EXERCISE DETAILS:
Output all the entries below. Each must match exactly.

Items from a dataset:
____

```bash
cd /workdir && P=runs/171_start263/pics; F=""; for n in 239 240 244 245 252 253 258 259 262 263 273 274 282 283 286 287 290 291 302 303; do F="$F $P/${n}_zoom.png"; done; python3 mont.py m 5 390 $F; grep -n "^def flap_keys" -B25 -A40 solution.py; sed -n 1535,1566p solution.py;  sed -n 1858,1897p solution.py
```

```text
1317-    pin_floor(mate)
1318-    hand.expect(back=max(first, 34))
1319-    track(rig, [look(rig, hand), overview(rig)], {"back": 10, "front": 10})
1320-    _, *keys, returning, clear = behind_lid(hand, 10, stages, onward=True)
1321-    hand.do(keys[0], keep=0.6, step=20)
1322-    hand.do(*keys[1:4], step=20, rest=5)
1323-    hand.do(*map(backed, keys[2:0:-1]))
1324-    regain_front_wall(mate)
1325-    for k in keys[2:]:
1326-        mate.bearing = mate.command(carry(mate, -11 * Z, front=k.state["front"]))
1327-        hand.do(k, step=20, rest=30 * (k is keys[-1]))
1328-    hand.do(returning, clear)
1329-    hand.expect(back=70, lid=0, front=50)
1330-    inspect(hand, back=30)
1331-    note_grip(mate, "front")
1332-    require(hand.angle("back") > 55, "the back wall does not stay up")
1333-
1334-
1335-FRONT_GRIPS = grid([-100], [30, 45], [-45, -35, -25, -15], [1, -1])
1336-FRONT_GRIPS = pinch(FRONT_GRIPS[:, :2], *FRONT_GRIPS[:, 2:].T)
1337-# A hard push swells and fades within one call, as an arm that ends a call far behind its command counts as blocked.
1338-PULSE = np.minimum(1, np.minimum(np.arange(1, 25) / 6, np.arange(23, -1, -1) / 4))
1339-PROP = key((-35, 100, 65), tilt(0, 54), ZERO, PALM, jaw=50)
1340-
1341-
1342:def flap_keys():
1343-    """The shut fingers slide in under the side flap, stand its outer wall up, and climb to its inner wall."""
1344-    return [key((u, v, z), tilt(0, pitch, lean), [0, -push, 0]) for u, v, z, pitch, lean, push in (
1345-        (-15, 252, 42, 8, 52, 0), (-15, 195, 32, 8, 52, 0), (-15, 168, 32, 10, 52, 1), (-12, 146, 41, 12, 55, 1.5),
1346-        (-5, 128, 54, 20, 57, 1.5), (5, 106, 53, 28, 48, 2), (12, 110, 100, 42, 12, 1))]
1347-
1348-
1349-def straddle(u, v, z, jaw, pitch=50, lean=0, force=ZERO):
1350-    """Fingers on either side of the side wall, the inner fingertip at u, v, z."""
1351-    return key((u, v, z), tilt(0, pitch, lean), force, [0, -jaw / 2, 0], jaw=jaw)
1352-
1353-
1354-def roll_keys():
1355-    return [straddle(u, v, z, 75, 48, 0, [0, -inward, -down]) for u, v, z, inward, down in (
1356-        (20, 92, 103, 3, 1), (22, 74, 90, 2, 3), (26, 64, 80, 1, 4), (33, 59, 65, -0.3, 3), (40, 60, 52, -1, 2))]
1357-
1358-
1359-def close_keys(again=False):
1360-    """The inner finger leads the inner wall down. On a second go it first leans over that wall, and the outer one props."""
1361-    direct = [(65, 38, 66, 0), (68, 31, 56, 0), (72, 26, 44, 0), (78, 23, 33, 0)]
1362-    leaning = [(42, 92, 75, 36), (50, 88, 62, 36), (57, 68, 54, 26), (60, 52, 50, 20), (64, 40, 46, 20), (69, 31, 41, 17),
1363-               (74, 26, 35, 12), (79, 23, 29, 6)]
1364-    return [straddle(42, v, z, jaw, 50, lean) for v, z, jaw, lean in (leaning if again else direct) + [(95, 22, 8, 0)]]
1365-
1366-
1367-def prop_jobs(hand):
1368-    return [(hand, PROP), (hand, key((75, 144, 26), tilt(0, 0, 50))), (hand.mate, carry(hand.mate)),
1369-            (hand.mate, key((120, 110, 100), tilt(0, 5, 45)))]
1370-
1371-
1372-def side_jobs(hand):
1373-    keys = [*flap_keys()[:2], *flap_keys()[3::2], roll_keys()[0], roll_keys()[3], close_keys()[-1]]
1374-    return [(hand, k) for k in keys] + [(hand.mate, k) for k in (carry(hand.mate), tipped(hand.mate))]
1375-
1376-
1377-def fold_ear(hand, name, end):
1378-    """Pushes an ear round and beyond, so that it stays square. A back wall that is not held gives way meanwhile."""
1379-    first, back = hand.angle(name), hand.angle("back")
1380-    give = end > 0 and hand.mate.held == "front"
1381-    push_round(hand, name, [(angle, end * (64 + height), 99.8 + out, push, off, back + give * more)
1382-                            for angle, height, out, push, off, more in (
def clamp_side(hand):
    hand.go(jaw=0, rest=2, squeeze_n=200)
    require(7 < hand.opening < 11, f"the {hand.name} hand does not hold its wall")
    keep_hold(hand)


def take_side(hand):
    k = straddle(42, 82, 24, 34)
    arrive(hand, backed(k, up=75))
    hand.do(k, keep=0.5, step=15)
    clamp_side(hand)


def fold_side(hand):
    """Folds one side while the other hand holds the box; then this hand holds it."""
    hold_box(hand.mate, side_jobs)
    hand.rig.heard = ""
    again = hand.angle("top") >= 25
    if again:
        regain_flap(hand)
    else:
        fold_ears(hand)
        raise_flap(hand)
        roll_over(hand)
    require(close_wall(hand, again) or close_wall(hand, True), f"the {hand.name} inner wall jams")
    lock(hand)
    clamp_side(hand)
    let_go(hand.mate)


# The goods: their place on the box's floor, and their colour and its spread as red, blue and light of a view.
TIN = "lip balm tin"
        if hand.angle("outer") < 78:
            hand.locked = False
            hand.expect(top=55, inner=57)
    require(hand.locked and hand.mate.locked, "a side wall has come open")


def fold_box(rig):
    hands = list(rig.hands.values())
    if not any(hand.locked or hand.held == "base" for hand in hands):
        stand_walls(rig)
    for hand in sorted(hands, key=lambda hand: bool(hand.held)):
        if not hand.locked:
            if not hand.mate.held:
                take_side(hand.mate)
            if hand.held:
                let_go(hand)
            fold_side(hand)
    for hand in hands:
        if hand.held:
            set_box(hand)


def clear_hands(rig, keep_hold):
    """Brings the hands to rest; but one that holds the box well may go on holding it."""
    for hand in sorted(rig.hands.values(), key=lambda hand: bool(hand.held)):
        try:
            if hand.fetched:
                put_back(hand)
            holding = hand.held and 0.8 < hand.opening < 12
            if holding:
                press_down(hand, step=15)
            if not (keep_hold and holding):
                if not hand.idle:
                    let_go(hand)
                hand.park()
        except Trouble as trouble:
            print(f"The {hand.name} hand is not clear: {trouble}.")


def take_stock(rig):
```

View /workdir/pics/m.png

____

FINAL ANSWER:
```bash
cd /workdir && P=runs/171_start263/pics; F=""; for n in 239 240 244 245 252 253 258 259 262 263 273 274 282 283 286 287 290 291 302 303; do F="$F $P/${n}_zoom.png"; done; python3 mont.py m 5 390 $F; grep -n "^def flap_keys" -B25 -A40 solution.py; sed -n 1535,1566p solution.py;  sed -n 1858,1897p solution.py
```

```text
1317-    pin_floor(mate)
1318-    hand.expect(back=max(first, 34))
1319-    track(rig, [look(rig, hand), overview(rig)], {"back": 10, "front": 10})
1320-    _, *keys, returning, clear = behind_lid(hand, 10, stages, onward=True)
1321-    hand.do(keys[0], keep=0.6, step=20)
1322-    hand.do(*keys[1:4], step=20, rest=5)
1323-    hand.do(*map(backed, keys[2:0:-1]))
1324-    regain_front_wall(mate)
1325-    for k in keys[2:]:
1326-        mate.bearing = mate.command(carry(mate, -11 * Z, front=k.state["front"]))
1327-        hand.do(k, step=20, rest=30 * (k is keys[-1]))
1328-    hand.do(returning, clear)
1329-    hand.expect(back=70, lid=0, front=50)
1330-    inspect(hand, back=30)
1331-    note_grip(mate, "front")
1332-    require(hand.angle("back") > 55, "the back wall does not stay up")
1333-
1334-
1335-FRONT_GRIPS = grid([-100], [30, 45], [-45, -35, -25, -15], [1, -1])
1336-FRONT_GRIPS = pinch(FRONT_GRIPS[:, :2], *FRONT_GRIPS[:, 2:].T)
1337-# A hard push swells and fades within one call, as an arm that ends a call far behind its command counts as blocked.
1338-PULSE = np.minimum(1, np.minimum(np.arange(1, 25) / 6, np.arange(23, -1, -1) / 4))
1339-PROP = key((-35, 100, 65), tilt(0, 54), ZERO, PALM, jaw=50)
1340-
1341-
1342:def flap_keys():
1343-    """The shut fingers slide in under the side flap, stand its outer wall up, and climb to its inner wall."""
1344-    return [key((u, v, z), tilt(0, pitch, lean), [0, -push, 0]) for u, v, z, pitch, lean, push in (
1345-        (-15, 252, 42, 8, 52, 0), (-15, 195, 32, 8, 52, 0), (-15, 168, 32, 10, 52, 1), (-12, 146, 41, 12, 55, 1.5),
1346-        (-5, 128, 54, 20, 57, 1.5), (5, 106, 53, 28, 48, 2), (12, 110, 100, 42, 12, 1))]
1347-
1348-
1349-def straddle(u, v, z, jaw, pitch=50, lean=0, force=ZERO):
1350-    """Fingers on either side of the side wall, the inner fingertip at u, v, z."""
1351-    return key((u, v, z), tilt(0, pitch, lean), force, [0, -jaw / 2, 0], jaw=jaw)
1352-
1353-
1354-def roll_keys():
1355-    return [straddle(u, v, z, 75, 48, 0, [0, -inward, -down]) for u, v, z, inward, down in (
1356-        (20, 92, 103, 3, 1), (22, 74, 90, 2, 3), (26, 64, 80, 1, 4), (33, 59, 65, -0.3, 3), (40, 60, 52, -1, 2))]
1357-
1358-
1359-def close_keys(again=False):
1360-    """The inner finger leads the inner wall down. On a second go it first leans over that wall, and the outer one props."""
1361-    direct = [(65, 38, 66, 0), (68, 31, 56, 0), (72, 26, 44, 0), (78, 23, 33, 0)]
1362-    leaning = [(42, 92, 75, 36), (50, 88, 62, 36), (57, 68, 54, 26), (60, 52, 50, 20), (64, 40, 46, 20), (69, 31, 41, 17),
1363-               (74, 26, 35, 12), (79, 23, 29, 6)]
1364-    return [straddle(42, v, z, jaw, 50, lean) for v, z, jaw, lean in (leaning if again else direct) + [(95, 22, 8, 0)]]
1365-
1366-
1367-def prop_jobs(hand):
1368-    return [(hand, PROP), (hand, key((75, 144, 26), tilt(0, 0, 50))), (hand.mate, carry(hand.mate)),
1369-            (hand.mate, key((120, 110, 100), tilt(0, 5, 45)))]
1370-
1371-
1372-def side_jobs(hand):
1373-    keys = [*flap_keys()[:2], *flap_keys()[3::2], roll_keys()[0], roll_keys()[3], close_keys()[-1]]
1374-    return [(hand, k) for k in keys] + [(hand.mate, k) for k in (carry(hand.mate), tipped(hand.mate))]
1375-
1376-
1377-def fold_ear(hand, name, end):
1378-    """Pushes an ear round and beyond, so that it stays square. A back wall that is not held gives way meanwhile."""
1379-    first, back = hand.angle(name), hand.angle("back")
1380-    give = end > 0 and hand.mate.held == "front"
1381-    push_round(hand, name, [(angle, end * (64 + height), 99.8 + out, push, off, back + give * more)
1382-                            for angle, height, out, push, off, more in (
def clamp_side(hand):
    hand.go(jaw=0, rest=2, squeeze_n=200)
    require(7 < hand.opening < 11, f"the {hand.name} hand does not hold its wall")
    keep_hold(hand)


def take_side(hand):
    k = straddle(42, 82, 24, 34)
    arrive(hand, backed(k, up=75))
    hand.do(k, keep=0.5, step=15)
    clamp_side(hand)


def fold_side(hand):
    """Folds one side while the other hand holds the box; then this hand holds it."""
    hold_box(hand.mate, side_jobs)
    hand.rig.heard = ""
    again = hand.angle("top") >= 25
    if again:
        regain_flap(hand)
    else:
        fold_ears(hand)
        raise_flap(hand)
        roll_over(hand)
    require(close_wall(hand, again) or close_wall(hand, True), f"the {hand.name} inner wall jams")
    lock(hand)
    clamp_side(hand)
    let_go(hand.mate)


# The goods: their place on the box's floor, and their colour and its spread as red, blue and light of a view.
TIN = "lip balm tin"
        if hand.angle("outer") < 78:
            hand.locked = False
            hand.expect(top=55, inner=57)
    require(hand.locked and hand.mate.locked, "a side wall has come open")


def fold_box(rig):
    hands = list(rig.hands.values())
    if not any(hand.locked or hand.held == "base" for hand in hands):
        stand_walls(rig)
    for hand in sorted(hands, key=lambda hand: bool(hand.held)):
        if not hand.locked:
            if not hand.mate.held:
                take_side(hand.mate)
            if hand.held:
                let_go(hand)
            fold_side(hand)
    for hand in hands:
        if hand.held:
            set_box(hand)


def clear_hands(rig, keep_hold):
    """Brings the hands to rest; but one that holds the box well may go on holding it."""
    for hand in sorted(rig.hands.values(), key=lambda hand: bool(hand.held)):
        try:
            if hand.fetched:
                put_back(hand)
            holding = hand.held and 0.8 < hand.opening < 12
            if holding:
                press_down(hand, step=15)
            if not (keep_hold and holding):
                if not hand.idle:
                    let_go(hand)
                hand.park()
        except Trouble as trouble:
            print(f"The {hand.name} hand is not clear: {trouble}.")


def take_stock(rig):
```

View /workdir/pics/m.png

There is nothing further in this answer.